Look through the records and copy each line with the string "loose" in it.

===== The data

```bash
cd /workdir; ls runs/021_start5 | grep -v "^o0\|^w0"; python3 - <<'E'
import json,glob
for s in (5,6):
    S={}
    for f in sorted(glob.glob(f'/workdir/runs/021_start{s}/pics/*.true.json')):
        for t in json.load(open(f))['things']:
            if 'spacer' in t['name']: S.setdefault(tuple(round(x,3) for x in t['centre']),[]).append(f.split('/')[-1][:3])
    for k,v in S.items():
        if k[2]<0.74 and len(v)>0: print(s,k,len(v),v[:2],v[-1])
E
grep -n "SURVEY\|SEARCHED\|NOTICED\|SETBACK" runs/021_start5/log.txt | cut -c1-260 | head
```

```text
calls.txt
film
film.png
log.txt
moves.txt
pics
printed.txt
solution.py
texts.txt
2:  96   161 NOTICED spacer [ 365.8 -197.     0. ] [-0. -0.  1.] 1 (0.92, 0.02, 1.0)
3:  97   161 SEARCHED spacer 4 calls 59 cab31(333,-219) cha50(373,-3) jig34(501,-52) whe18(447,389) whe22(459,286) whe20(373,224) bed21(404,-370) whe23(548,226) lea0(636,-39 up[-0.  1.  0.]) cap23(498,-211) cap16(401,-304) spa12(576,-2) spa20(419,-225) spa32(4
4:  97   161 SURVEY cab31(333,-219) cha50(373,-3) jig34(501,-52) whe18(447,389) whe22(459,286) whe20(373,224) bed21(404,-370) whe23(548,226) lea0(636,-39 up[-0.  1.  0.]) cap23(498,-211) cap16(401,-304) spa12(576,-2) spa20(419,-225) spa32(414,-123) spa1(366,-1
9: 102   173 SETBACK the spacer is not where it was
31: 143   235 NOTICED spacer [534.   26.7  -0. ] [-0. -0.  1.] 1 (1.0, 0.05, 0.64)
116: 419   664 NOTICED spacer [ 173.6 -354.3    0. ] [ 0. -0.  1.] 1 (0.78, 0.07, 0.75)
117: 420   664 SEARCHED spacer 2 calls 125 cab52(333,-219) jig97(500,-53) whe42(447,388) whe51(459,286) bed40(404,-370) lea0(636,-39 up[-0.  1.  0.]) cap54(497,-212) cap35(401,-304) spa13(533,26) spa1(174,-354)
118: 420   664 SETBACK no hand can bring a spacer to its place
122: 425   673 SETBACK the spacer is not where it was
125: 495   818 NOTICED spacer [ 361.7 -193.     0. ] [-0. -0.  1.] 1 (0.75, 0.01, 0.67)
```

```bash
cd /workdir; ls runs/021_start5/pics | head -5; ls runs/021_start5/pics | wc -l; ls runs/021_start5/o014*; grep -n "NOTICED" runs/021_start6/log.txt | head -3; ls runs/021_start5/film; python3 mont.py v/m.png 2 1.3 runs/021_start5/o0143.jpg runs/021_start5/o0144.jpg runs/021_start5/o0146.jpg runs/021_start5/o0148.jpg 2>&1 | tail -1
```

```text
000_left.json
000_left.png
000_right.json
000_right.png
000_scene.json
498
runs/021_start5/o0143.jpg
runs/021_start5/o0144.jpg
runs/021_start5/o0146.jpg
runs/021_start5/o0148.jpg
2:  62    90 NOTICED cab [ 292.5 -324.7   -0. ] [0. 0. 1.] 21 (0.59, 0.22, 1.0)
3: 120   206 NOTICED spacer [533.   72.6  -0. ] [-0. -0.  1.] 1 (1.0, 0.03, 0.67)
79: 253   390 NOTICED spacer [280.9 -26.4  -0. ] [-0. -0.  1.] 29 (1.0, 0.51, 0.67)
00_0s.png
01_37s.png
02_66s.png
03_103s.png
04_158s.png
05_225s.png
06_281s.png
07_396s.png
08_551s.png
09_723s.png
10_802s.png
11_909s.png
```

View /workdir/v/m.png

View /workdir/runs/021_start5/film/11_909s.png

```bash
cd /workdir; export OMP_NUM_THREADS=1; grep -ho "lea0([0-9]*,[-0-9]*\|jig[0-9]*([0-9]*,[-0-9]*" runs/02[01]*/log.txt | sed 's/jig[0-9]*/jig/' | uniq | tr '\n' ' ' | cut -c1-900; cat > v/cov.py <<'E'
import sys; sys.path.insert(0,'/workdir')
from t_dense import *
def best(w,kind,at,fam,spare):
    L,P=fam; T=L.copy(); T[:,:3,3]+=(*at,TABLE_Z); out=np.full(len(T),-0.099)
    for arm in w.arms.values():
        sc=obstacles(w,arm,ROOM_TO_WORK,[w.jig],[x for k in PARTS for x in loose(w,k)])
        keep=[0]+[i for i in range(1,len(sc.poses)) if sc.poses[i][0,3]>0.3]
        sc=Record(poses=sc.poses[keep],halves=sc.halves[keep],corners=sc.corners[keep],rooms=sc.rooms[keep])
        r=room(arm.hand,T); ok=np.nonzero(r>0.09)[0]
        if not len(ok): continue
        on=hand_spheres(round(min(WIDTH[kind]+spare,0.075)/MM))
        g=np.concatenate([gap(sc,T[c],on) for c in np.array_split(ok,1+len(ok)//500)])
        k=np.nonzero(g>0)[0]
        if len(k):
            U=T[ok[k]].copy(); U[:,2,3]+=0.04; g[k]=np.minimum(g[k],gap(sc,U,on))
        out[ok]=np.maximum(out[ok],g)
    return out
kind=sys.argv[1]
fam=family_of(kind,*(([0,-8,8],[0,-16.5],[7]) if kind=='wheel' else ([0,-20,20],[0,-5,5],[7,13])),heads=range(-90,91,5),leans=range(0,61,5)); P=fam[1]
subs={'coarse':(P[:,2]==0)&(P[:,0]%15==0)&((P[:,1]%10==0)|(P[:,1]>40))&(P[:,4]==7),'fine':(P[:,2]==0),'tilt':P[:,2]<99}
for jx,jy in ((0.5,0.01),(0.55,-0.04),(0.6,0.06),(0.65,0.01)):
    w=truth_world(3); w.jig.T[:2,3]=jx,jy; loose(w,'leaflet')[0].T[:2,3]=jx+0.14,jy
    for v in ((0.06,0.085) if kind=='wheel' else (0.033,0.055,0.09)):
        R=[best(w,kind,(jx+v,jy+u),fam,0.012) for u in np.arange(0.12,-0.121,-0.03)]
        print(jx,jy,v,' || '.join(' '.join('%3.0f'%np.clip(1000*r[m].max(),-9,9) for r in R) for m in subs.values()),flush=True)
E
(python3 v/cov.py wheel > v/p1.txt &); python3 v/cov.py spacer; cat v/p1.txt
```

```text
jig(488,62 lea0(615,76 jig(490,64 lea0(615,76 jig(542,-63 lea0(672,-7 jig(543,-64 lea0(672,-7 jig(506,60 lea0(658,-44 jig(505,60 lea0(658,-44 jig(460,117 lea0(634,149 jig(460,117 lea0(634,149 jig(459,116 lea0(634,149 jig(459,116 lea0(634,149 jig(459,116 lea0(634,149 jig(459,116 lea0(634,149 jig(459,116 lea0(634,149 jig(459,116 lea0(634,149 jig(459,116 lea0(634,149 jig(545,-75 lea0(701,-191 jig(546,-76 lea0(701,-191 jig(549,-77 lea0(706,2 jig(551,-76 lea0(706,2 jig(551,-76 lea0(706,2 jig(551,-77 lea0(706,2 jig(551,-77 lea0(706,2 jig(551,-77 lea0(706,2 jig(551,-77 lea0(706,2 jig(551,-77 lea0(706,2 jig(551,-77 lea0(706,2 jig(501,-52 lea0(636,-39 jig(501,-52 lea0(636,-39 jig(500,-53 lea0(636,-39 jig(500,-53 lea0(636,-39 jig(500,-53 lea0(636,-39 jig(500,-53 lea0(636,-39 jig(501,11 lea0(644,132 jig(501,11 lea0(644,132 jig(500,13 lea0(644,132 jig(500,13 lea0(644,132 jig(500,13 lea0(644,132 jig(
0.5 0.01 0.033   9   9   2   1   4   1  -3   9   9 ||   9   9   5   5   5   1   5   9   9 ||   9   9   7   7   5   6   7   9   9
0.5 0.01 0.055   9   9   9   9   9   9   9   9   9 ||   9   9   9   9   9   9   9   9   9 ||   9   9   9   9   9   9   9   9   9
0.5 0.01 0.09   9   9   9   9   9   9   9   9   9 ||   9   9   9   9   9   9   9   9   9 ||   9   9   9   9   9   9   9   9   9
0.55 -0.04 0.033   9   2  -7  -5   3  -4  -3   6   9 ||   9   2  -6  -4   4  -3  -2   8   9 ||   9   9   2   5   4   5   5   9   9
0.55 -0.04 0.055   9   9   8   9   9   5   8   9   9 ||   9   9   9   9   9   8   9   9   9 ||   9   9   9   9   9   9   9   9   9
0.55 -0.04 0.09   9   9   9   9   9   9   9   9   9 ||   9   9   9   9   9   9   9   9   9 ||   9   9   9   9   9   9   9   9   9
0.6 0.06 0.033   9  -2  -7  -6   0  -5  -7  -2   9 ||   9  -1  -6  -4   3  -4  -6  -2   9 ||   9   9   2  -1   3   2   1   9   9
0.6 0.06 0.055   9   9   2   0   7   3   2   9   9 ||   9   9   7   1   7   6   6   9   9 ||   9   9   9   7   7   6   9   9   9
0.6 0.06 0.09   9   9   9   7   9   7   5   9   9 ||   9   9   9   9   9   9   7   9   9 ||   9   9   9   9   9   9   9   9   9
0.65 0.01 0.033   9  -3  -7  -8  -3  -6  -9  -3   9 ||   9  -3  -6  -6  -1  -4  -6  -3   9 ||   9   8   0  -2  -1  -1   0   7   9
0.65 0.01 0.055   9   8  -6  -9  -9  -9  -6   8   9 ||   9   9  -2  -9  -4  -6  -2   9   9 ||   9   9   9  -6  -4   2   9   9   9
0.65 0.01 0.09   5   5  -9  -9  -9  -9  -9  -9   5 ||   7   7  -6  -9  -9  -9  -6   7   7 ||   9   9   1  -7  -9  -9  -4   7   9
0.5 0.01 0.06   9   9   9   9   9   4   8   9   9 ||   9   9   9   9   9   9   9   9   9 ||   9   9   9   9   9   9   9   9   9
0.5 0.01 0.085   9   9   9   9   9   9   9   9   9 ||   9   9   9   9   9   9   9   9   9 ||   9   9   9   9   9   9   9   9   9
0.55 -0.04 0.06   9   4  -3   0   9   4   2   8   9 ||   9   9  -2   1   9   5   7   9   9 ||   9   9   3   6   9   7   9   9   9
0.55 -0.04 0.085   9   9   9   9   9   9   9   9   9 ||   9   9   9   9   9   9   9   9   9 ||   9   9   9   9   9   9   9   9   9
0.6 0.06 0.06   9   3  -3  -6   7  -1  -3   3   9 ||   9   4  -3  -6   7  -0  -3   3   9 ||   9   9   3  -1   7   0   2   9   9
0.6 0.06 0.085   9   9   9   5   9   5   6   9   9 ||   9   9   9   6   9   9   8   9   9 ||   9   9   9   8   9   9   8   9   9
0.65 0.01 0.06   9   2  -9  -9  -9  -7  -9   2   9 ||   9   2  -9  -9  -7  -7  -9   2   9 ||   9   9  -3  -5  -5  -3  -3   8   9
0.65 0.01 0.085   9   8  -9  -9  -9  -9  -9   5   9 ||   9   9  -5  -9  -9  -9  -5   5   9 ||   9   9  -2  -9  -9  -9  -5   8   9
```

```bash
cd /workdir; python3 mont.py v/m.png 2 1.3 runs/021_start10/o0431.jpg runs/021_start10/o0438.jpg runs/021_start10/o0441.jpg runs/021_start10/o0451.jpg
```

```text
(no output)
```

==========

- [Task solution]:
        sc=obstacles(w,arm,ROOM_TO_WORK,[w.jig],[x for k in PARTS for x in loose(w,k)])
    w=truth_world(3); w.jig.T[:2,3]=jx,jy; loose(w,'leaflet')[0].T[:2,3]=jx+0.14,jy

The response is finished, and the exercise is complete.